In Depth
How to Learn to Love Sarbanes-Oxley
Embracing new Sarbanes-Oxley requirements can provide benefits to your security program and your business.
By David Bowser, Information Systems Security Manager, Kennametal
December 01, 2005 — CSO —
Like most of you, I approached Sarbanes-Oxley compliance last year with a certain trepidation. Within many companies, there's always resistance to change and fear of the unknown, and SOX fits those bills. Even in my own department, employees were a little apprehensive of what they perceived would be extra paperwork, more time required for approval, just more time to do everything. Outside the company, we worried about the auditors. Not because we worried we'd done something wrong; we simply didn't know what they were looking for.
Despite our concerns, we survived year one of SOX compliance relatively unscathed. And here's the best news: Contrary to popular opinion—that the addition of controls will inevitably slow you down—I see a strong correlation between efficiency and good controls. That's right, for all the fretting over regulation, SOX compliance could be a good thing for information security.
Anyway, now it's year two, and we're applying what we've learned from the first go-round to make this year less stressful and more productive. Here's what we've learned.
1 Refine your documentation.
The biggest lesson we learned from year one was that documenting controls that are not crucial leads to an unnecessarily arduous audit process. To paraphrase a line from the movie Field of Dreams, If you document it, they will audit it. Don't try to impress the auditors with how many controls you have. They don't want to see that. They want to focus in depth on critical controls rather than in breadth on every single control. Don't get academic and try to match up point-for-point with one of the IT Control Reference frameworks. You'll kill yourself trying to document all those controls, and the auditors will be forced to consider all those controls as key to your business (and audit all of them).
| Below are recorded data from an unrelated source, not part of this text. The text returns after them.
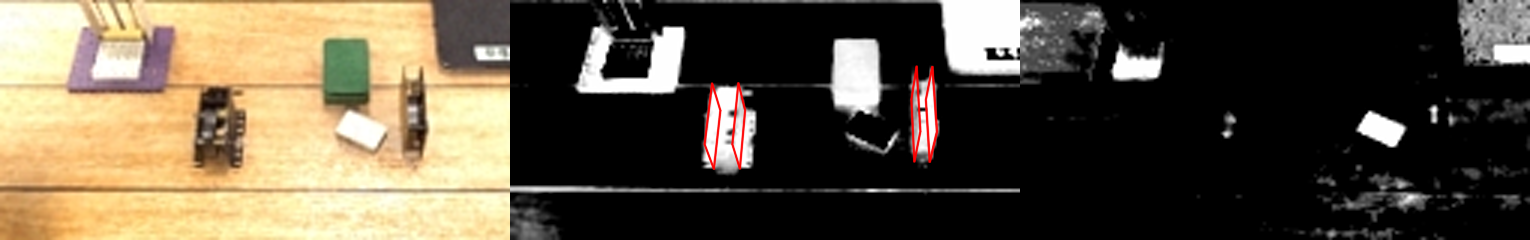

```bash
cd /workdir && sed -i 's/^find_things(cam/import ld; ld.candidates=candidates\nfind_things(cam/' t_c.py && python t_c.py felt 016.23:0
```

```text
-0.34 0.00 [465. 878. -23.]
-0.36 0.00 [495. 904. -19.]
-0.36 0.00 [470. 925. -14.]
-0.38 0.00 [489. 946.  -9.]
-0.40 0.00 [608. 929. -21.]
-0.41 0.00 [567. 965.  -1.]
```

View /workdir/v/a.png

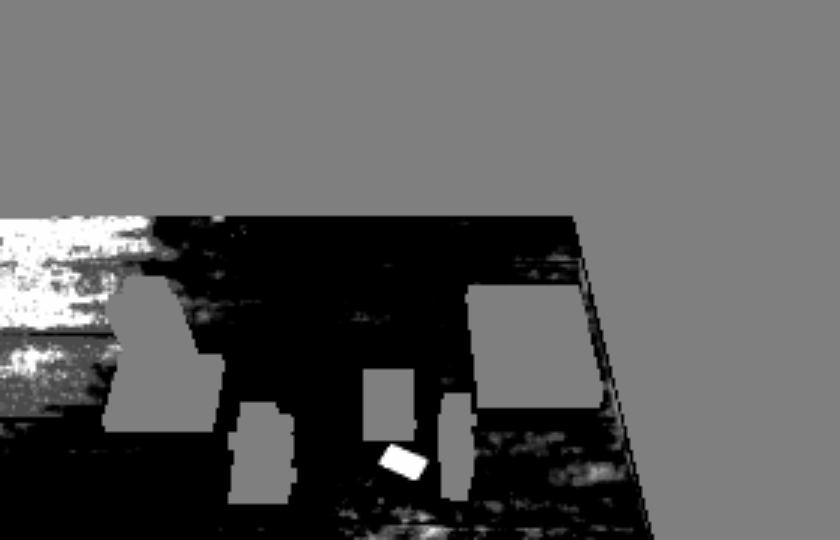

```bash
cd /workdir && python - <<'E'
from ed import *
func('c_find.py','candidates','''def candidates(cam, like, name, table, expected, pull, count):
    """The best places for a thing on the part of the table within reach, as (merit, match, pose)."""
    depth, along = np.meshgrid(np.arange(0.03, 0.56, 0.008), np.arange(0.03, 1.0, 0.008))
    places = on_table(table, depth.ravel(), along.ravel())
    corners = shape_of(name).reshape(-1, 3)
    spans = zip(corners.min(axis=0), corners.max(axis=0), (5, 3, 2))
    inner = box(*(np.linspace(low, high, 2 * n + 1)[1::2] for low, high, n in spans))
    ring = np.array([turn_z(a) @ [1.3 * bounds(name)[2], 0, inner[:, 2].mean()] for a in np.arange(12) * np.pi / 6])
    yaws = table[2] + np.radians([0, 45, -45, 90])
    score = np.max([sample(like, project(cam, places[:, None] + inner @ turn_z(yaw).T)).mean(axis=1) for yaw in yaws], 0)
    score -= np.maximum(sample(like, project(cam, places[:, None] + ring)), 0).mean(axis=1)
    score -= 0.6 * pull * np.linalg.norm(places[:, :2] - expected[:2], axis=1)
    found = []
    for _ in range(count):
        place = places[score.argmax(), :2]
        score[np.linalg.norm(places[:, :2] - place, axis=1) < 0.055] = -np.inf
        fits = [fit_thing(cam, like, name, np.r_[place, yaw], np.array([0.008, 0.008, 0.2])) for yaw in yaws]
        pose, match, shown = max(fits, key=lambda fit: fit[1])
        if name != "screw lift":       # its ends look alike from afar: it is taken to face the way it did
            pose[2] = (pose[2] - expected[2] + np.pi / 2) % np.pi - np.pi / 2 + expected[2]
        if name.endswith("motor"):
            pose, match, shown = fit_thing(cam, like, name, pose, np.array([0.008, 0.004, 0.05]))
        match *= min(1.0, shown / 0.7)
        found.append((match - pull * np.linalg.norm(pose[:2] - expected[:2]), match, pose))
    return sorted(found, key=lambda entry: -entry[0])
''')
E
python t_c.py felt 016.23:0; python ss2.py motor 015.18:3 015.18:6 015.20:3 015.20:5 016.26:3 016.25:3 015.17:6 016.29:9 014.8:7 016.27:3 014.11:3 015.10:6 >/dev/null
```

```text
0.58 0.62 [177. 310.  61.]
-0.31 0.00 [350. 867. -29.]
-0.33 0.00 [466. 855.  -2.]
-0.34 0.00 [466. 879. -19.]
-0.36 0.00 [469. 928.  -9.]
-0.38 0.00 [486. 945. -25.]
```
Let's be clear: I'm not saying you should arbitrarily reduce the number of controls—that's not smart. And I'm not saying to discount those control frameworks. A lot of experience went into their development, and if you ignore the critical parts of those frameworks, the auditors will know. All I'm saying is to focus your documentation on the controls that are critical to your business, and then the auditors will follow your lead and zero in on what's important.
Figuring out which controls are key, I admit, is a learning process. We went to independent third-party auditors for advice. I also happen to be an auditor, so I understand control environments. That helped. Tap people with experience from inside and outside your organization to determine the key controls.